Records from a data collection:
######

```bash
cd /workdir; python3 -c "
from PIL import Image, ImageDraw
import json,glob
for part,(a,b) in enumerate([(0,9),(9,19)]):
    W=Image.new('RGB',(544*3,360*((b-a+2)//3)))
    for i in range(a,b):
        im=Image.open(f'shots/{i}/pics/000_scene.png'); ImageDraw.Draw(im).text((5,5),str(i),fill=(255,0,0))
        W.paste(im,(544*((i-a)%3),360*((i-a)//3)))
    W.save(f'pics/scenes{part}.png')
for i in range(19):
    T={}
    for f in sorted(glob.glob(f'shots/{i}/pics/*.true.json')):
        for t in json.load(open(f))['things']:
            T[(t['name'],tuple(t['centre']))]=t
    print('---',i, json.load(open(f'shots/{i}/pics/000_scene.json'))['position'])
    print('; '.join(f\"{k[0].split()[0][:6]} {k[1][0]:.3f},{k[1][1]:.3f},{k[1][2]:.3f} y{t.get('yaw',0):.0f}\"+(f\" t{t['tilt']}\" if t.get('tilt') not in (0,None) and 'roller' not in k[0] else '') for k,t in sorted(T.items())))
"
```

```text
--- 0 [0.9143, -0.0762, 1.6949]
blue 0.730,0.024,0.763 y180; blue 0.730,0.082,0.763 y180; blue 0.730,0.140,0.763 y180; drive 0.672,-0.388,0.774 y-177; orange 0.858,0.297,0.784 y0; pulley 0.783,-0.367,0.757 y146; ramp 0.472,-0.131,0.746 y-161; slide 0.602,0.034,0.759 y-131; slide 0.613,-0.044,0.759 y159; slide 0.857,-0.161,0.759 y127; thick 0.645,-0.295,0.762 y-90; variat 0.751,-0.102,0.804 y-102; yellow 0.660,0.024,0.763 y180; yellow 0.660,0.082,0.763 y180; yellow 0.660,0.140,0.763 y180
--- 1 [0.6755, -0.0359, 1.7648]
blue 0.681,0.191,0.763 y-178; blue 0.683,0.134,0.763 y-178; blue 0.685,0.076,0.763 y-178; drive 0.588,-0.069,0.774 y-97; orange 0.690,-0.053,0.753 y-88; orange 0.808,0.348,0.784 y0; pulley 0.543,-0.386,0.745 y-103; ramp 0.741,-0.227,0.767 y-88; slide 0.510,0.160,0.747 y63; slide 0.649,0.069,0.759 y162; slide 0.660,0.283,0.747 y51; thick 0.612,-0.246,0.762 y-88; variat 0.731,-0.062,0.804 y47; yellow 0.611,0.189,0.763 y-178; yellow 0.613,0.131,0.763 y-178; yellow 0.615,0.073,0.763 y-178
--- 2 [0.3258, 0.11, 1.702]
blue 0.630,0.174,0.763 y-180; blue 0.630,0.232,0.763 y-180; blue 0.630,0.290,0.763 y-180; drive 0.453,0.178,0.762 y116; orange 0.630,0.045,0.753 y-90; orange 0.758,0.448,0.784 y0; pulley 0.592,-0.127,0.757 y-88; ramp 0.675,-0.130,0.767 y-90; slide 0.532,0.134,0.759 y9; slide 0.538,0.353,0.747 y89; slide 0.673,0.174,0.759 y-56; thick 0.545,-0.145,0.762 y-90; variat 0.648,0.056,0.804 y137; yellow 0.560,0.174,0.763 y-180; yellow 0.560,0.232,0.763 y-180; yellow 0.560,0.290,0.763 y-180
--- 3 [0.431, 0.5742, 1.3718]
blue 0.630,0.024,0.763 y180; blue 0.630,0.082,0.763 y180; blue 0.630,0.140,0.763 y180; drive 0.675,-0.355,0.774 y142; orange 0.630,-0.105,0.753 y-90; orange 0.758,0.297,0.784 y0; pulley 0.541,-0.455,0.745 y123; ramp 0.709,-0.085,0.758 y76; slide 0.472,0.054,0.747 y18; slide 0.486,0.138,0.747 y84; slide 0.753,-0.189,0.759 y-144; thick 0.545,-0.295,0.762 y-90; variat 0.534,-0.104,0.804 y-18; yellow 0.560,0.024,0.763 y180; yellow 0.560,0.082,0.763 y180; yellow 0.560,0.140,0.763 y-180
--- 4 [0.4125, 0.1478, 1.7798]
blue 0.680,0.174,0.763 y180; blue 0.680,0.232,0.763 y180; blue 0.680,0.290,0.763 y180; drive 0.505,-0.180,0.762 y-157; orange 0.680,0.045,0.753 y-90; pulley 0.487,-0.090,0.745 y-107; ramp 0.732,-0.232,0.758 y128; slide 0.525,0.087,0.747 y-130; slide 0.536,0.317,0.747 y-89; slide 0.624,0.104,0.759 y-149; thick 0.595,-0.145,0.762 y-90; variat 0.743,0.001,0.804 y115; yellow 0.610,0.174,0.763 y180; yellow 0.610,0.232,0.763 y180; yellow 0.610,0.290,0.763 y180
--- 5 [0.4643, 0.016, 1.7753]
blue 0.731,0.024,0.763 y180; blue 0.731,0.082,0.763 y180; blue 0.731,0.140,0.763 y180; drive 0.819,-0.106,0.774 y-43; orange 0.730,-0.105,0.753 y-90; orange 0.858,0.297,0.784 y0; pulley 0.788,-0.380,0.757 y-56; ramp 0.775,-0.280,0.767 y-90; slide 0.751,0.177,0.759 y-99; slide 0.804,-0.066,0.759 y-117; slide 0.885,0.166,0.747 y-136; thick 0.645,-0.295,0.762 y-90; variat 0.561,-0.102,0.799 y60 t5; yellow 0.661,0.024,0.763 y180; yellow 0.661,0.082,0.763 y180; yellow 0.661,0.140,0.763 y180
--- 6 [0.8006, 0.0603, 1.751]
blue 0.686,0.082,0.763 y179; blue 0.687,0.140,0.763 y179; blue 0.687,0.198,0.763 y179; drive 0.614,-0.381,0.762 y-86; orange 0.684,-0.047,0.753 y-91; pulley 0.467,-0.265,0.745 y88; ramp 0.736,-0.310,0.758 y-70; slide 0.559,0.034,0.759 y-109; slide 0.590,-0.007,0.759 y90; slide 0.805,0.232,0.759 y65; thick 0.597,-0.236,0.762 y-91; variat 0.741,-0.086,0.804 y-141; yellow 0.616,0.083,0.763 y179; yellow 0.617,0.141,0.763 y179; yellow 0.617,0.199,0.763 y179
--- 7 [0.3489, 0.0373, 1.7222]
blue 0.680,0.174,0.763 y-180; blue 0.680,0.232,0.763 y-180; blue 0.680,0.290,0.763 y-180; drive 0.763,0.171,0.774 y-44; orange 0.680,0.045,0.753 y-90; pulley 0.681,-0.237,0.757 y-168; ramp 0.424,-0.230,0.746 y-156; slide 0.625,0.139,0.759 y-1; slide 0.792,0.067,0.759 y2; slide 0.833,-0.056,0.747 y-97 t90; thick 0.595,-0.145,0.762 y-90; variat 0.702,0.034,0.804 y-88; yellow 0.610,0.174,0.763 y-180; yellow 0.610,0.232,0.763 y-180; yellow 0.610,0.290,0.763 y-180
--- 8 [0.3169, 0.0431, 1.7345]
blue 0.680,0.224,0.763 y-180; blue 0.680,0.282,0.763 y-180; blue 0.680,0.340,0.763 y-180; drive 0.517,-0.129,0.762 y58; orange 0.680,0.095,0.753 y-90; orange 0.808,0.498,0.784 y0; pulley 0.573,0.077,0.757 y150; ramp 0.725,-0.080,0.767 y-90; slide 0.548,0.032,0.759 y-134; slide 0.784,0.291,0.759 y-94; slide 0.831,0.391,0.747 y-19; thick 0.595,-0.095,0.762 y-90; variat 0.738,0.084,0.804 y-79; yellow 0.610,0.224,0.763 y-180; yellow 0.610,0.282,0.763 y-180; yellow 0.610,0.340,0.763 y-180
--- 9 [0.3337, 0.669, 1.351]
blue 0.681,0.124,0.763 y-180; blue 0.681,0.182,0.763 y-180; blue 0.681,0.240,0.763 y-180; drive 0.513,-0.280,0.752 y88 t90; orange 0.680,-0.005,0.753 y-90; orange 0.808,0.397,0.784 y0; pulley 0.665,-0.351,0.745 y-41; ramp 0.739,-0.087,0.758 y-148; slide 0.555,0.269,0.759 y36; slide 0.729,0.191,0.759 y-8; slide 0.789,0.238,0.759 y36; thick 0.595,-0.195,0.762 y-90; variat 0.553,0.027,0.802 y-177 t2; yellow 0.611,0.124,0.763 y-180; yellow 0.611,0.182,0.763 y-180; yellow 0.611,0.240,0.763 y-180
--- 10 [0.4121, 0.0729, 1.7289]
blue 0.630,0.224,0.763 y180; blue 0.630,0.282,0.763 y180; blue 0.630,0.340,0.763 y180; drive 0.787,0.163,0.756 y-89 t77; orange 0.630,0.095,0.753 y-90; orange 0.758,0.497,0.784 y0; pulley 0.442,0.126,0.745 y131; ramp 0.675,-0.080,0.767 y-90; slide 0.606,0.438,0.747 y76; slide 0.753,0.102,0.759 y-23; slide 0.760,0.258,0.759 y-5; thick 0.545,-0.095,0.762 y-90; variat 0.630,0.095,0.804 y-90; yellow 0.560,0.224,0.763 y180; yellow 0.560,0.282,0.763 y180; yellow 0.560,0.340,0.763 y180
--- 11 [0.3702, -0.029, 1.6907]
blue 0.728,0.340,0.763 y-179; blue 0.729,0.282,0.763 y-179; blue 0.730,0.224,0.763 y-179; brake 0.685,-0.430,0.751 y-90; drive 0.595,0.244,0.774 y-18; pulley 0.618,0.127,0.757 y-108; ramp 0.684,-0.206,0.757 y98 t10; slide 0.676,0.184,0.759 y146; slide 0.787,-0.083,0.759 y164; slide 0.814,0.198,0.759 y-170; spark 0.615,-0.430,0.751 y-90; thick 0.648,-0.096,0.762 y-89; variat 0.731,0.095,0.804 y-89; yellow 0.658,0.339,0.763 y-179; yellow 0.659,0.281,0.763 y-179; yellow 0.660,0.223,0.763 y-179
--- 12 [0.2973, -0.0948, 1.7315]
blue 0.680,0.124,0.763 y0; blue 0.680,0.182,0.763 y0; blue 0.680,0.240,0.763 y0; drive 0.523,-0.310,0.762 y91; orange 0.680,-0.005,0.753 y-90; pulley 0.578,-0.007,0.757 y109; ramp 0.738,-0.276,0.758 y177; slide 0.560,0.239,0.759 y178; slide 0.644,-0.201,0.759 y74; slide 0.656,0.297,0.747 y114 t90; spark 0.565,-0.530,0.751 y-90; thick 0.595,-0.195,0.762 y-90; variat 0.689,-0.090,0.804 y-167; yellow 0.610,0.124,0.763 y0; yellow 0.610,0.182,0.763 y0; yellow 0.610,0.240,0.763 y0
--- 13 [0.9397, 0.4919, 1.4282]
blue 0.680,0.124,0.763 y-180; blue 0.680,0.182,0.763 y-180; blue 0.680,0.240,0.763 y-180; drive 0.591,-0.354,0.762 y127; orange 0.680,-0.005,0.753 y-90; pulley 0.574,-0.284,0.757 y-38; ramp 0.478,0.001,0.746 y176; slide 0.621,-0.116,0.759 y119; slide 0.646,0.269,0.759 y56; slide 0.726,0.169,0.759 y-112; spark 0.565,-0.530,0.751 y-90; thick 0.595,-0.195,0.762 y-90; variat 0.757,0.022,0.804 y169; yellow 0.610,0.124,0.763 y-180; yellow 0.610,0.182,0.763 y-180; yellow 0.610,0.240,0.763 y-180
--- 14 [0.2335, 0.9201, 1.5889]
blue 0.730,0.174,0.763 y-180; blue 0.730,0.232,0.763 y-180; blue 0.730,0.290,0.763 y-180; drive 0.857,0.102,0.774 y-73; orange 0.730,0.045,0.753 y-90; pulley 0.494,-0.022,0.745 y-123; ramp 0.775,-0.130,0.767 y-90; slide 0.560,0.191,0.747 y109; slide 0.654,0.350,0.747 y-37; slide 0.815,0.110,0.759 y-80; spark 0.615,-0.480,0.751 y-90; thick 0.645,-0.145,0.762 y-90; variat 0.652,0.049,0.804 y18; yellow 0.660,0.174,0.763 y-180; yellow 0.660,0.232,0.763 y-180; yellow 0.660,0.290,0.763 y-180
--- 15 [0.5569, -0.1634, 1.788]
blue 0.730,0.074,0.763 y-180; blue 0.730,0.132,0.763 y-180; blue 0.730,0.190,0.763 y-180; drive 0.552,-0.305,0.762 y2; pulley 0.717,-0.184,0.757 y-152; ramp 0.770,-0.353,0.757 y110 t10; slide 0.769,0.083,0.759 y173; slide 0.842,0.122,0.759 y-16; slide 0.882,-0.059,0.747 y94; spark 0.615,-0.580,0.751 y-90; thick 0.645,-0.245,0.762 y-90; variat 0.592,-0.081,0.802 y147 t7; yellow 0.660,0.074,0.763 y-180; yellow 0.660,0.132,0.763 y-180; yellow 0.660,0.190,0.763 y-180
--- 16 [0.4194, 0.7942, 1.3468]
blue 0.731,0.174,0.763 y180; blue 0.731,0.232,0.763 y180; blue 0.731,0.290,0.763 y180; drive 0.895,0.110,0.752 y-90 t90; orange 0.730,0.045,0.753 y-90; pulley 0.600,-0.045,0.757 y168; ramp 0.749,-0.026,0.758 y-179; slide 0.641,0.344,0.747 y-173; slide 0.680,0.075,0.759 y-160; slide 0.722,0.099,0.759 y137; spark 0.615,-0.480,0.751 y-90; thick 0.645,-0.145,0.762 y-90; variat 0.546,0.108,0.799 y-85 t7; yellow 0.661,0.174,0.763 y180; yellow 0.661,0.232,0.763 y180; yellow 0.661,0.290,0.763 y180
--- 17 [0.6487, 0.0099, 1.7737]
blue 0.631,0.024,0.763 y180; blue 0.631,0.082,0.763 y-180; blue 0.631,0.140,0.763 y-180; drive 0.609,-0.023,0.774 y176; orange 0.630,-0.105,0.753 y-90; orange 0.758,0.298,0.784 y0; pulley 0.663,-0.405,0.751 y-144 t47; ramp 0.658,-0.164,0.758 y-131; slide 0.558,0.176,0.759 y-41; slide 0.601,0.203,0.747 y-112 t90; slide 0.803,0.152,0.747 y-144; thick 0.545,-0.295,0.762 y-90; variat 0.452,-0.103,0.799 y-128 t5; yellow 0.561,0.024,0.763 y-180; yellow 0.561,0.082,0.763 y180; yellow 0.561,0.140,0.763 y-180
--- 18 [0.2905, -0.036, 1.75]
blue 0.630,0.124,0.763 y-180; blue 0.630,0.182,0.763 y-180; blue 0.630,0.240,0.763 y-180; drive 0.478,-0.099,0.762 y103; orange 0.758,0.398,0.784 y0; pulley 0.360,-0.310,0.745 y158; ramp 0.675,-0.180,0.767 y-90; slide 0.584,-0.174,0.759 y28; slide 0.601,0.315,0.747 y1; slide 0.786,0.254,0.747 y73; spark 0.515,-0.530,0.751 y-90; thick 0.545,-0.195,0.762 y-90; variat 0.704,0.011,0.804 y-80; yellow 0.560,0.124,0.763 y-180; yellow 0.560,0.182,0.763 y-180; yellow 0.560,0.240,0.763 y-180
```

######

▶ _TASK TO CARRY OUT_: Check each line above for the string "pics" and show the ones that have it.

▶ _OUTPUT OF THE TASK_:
        im=Image.open(f'shots/{i}/pics/000_scene.png'); ImageDraw.Draw(im).text((5,5),str(i),fill=(255,0,0))
    W.save(f'pics/scenes{part}.png')
    for f in sorted(glob.glob(f'shots/{i}/pics/*.true.json')):
    print('---',i, json.load(open(f'shots/{i}/pics/000_scene.json'))['position'])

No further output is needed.